Illustration courtesy of Mila Colizza.

Biological tissue is extraordinarily complex and diverse. Human skin, for example, guards the muscles, bones, and internal organs, protects the body from pathogens, and prevents water loss. Furthermore, skin is composed of a variety of cell types, varies in thickness throughout your body, and is vascularized, or houses blood vessels. Developing new biomedical devices to promote regeneration and healing of our skin tissue is one of the forefronts of current medical research.

The Growth of Tissue Engineering

No matter your interests, you’ve likely encountered tissue engineering in one form or another. Cell culturing, nanofibers, computer aided design, and bioartificial organs are all used in the field known as “regenerative medicine,” a term used synonymously with tissue engineering. According to the National Science Foundation, the origins of tissue engineering can be traced back to the late twentieth century. Since then, the field has experienced unprecedented growth, the volume of research in the area growing throughout the 1990’s and early twenty-first century.
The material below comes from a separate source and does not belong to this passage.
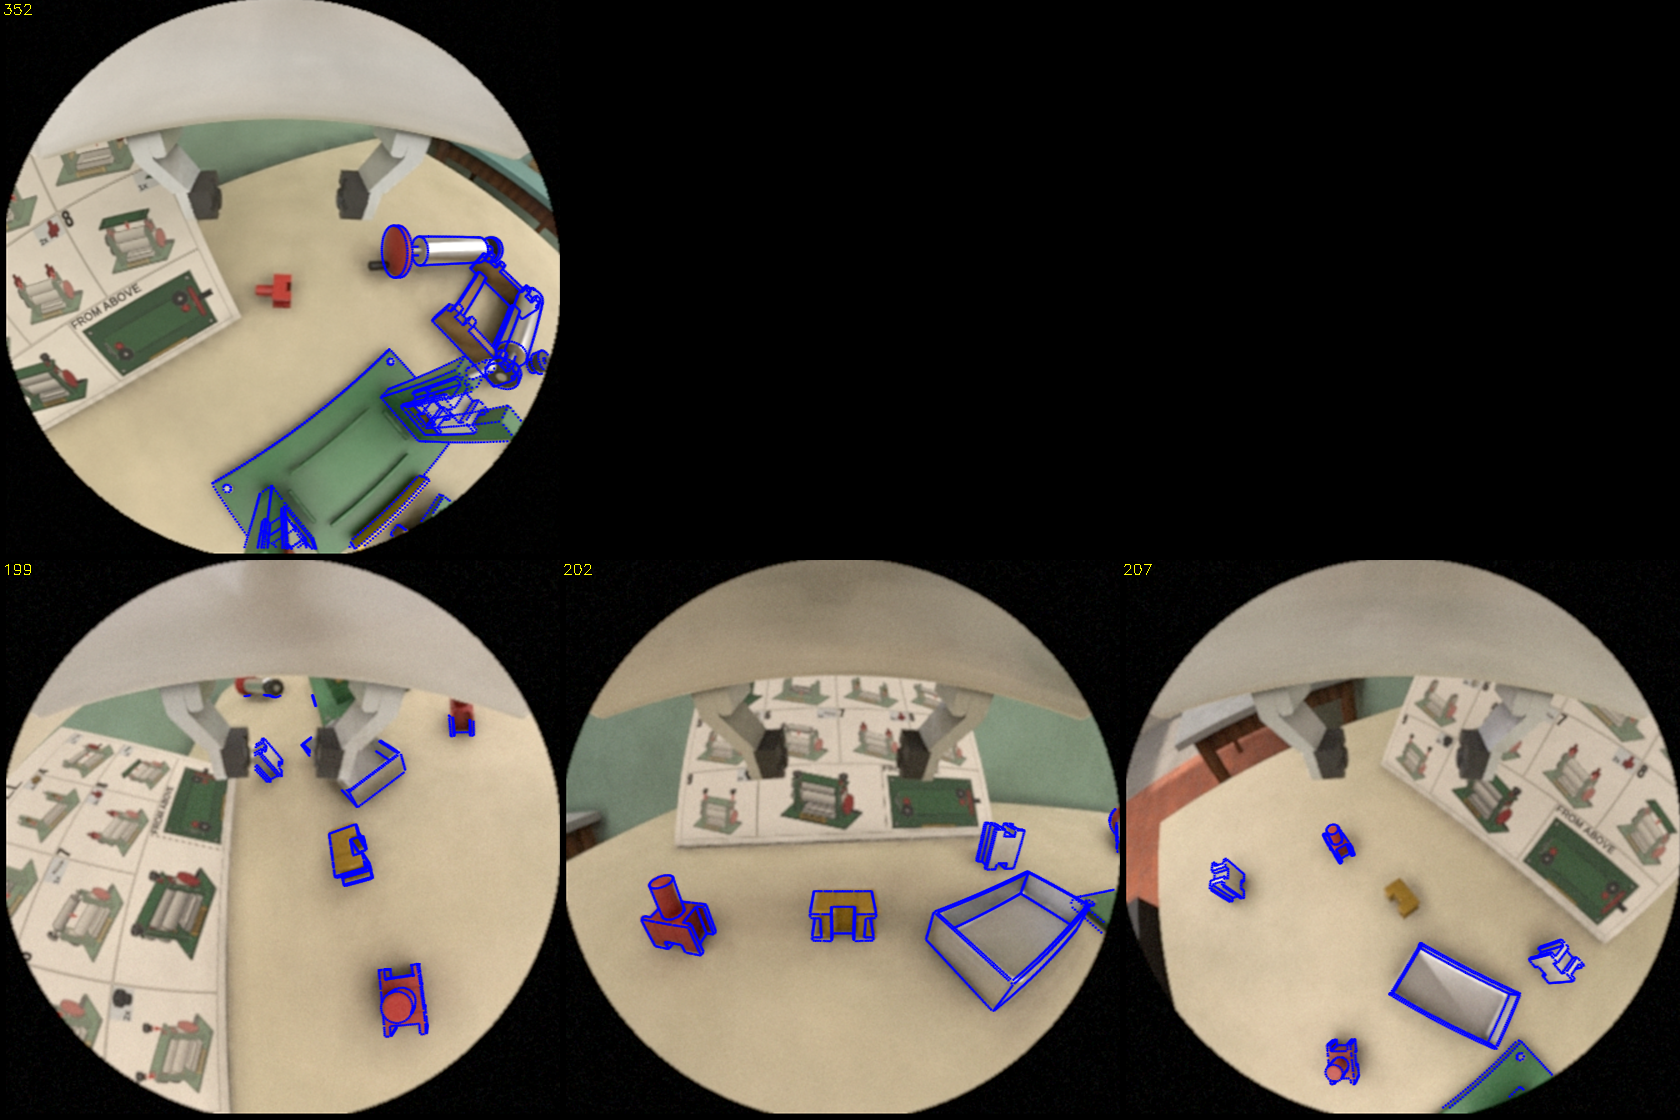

At Yale University, the bulk of tissue engineering research has emerged from the biomedical engineering department, founded in 2003 by W. Mark Saltzman, Goizueta Foundation Professor of Biomedical and Chemical Engineering. Saltzman, in collaboration with Jordan Pober, Bayer Professor of Translational Medicine and Professor of Immunobiology, and Pankaj Karande, Professor of Chemical and Biological Engineering at the Rensselaer Polytechnic Institute (RPI), recently published a paper in Tissue Engineering in which they developed vascularized skin graft utilizing human cells and 3D printing.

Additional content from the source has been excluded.